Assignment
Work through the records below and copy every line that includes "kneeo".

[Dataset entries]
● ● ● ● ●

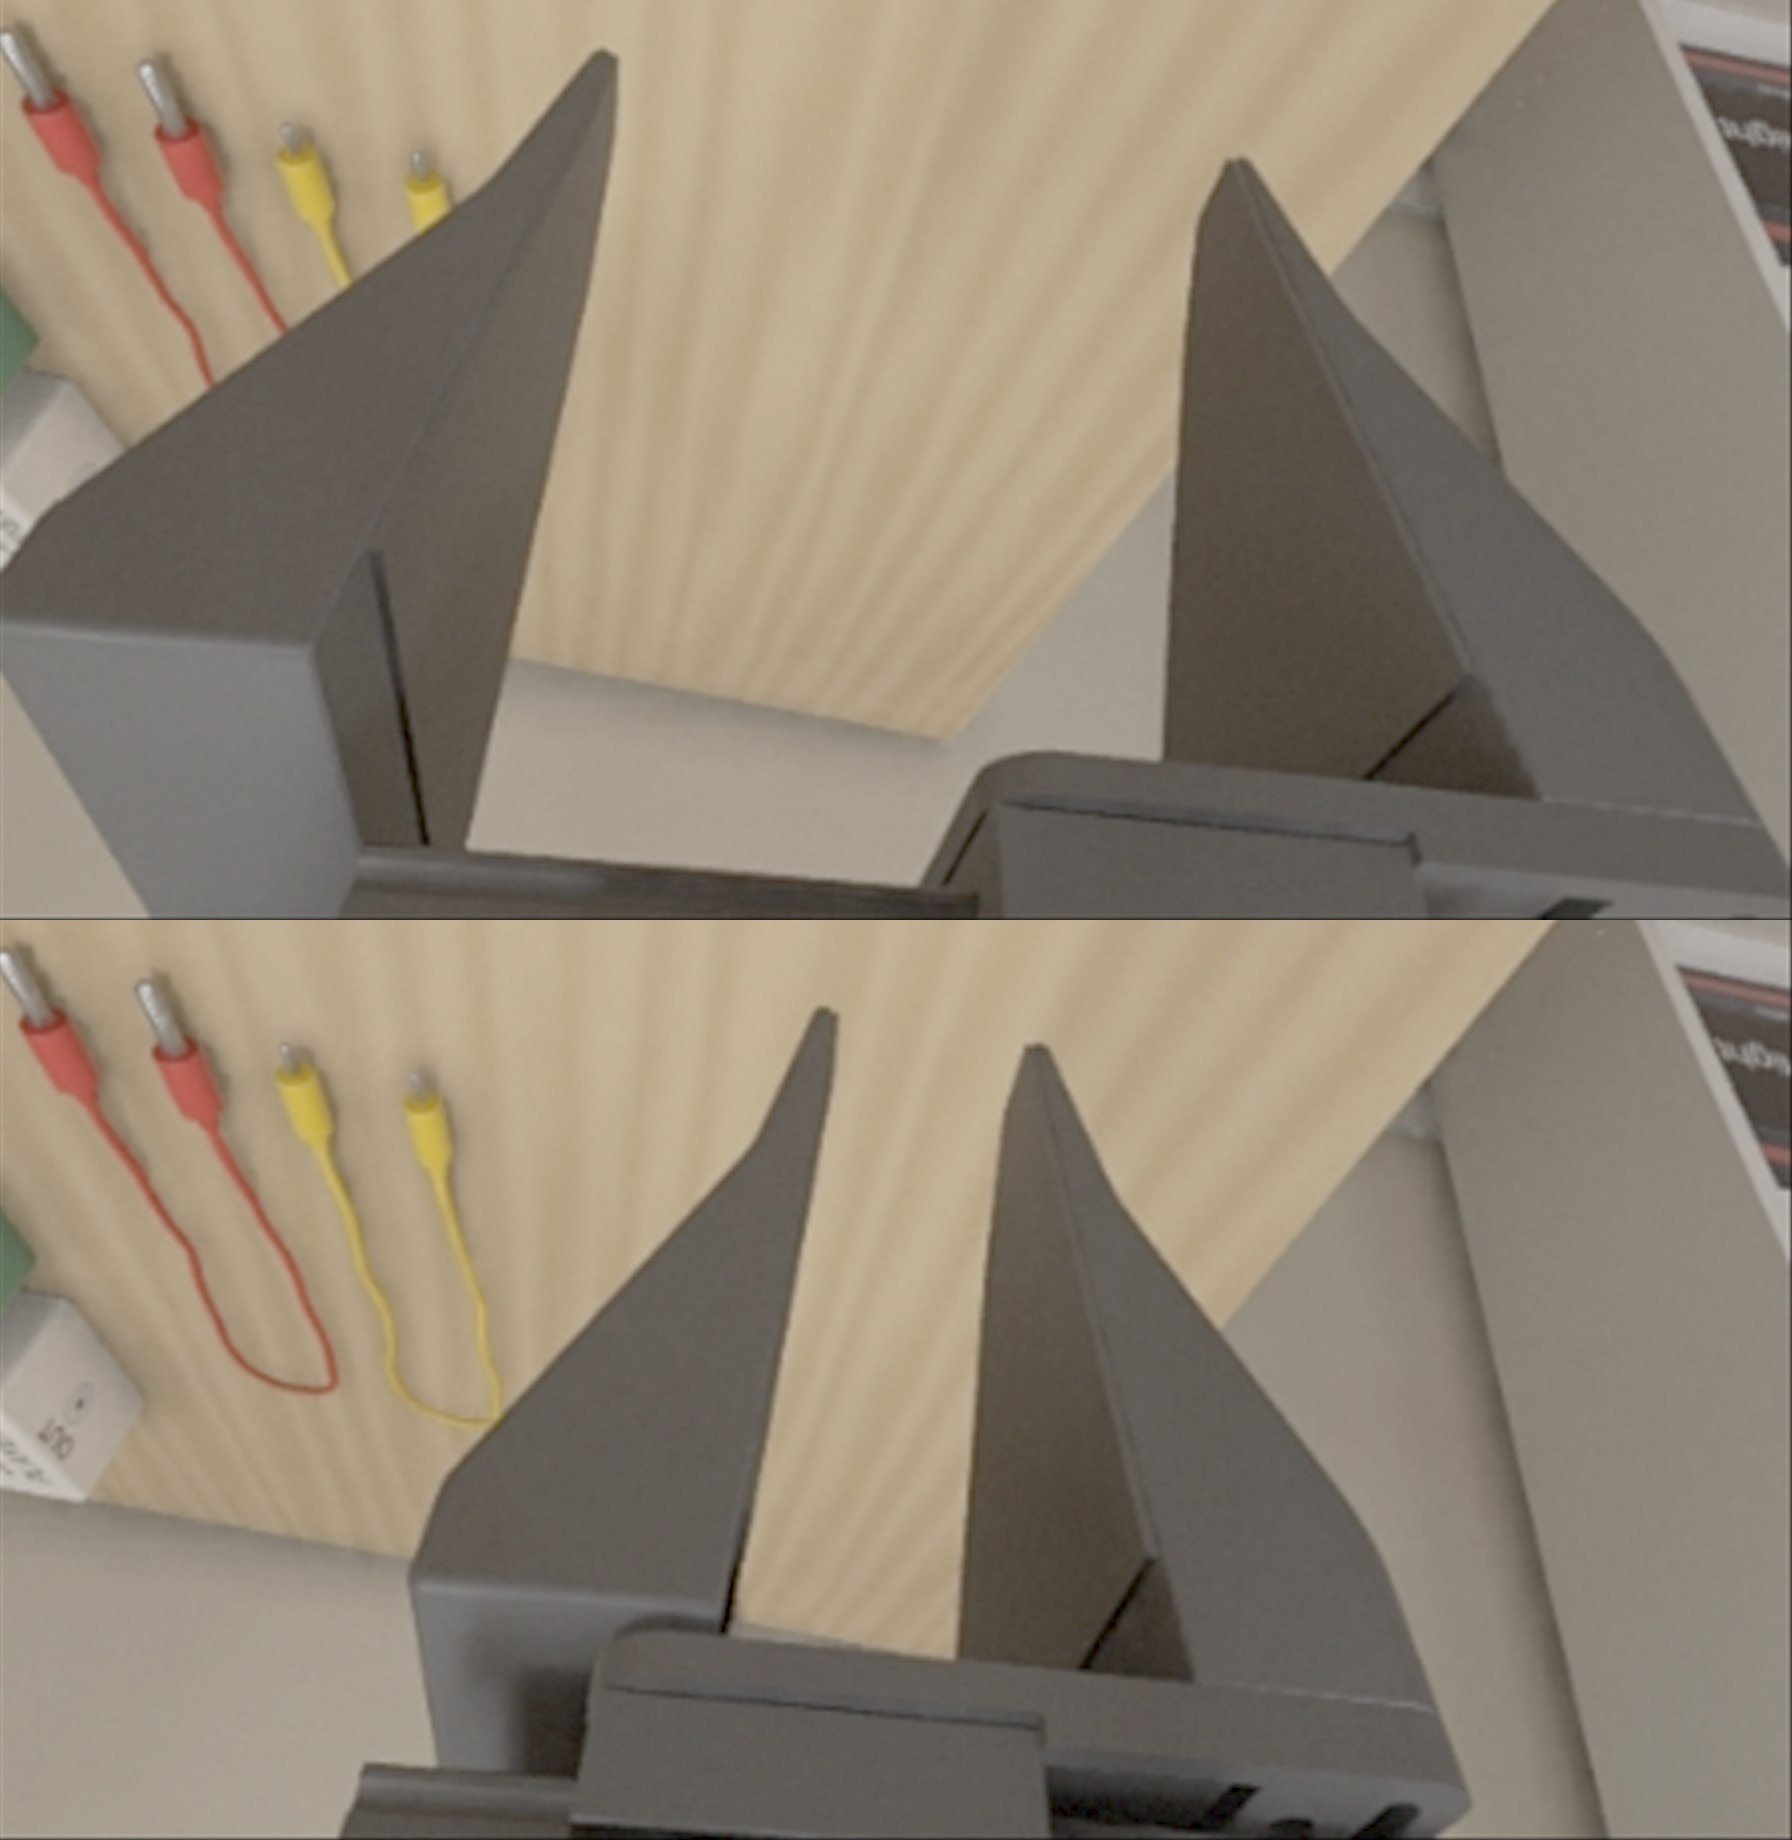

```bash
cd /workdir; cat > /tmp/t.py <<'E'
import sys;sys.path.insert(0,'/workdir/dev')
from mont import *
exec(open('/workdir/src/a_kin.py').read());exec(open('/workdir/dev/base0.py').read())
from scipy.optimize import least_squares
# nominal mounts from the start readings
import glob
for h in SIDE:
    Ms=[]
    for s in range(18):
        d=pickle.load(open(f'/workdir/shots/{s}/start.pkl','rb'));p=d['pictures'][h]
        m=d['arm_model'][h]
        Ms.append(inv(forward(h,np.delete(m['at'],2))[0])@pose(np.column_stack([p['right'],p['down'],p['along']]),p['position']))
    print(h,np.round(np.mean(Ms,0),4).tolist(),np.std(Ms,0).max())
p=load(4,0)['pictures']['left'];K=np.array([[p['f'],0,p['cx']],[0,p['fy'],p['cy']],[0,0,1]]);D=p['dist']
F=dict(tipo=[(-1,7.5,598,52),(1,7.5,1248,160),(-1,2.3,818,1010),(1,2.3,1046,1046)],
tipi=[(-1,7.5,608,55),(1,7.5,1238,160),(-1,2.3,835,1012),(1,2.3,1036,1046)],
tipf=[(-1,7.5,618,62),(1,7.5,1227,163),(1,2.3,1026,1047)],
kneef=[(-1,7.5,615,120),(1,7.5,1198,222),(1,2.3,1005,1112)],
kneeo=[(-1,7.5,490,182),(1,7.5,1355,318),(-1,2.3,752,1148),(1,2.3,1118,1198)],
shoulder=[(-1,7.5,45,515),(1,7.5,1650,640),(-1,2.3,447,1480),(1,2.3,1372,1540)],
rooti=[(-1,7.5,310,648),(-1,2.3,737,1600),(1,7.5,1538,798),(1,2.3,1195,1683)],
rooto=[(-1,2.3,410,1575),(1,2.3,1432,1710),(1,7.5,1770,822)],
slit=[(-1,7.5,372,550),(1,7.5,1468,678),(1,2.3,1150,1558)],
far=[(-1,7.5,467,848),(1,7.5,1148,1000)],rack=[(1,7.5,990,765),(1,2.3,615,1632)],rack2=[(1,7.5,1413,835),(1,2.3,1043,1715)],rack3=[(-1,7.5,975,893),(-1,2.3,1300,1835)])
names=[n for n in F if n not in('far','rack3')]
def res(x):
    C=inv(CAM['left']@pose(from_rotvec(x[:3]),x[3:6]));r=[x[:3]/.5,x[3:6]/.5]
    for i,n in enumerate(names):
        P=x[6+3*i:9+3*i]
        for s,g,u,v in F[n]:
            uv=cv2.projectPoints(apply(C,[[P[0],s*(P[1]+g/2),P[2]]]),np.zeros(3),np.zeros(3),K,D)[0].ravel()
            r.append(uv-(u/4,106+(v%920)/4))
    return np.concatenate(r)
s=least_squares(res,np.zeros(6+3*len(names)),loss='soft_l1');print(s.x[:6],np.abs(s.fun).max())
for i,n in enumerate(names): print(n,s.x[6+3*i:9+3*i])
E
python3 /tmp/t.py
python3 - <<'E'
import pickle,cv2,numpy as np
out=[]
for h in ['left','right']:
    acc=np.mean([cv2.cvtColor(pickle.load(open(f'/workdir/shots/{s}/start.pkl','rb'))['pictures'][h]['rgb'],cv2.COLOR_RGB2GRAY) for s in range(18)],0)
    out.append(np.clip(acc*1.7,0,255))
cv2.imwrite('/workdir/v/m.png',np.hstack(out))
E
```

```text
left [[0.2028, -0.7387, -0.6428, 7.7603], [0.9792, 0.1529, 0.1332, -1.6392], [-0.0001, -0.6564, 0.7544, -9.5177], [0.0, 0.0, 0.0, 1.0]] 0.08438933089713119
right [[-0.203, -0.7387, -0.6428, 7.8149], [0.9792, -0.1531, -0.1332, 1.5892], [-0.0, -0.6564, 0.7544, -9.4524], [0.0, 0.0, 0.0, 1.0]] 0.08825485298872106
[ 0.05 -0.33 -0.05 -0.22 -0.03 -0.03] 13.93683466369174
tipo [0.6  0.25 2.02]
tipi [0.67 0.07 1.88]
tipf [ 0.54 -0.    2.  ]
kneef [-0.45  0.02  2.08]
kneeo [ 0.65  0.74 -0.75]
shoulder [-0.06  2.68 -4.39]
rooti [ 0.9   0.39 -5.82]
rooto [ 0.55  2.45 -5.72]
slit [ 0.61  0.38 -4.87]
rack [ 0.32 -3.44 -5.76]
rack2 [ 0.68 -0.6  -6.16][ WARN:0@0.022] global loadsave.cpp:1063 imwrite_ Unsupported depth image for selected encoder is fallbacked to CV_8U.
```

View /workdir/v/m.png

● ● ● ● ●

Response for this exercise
kneeo=[(-1,7.5,490,182),(1,7.5,1355,318),(-1,2.3,752,1148),(1,2.3,1118,1198)],
kneeo [ 0.65  0.74 -0.75]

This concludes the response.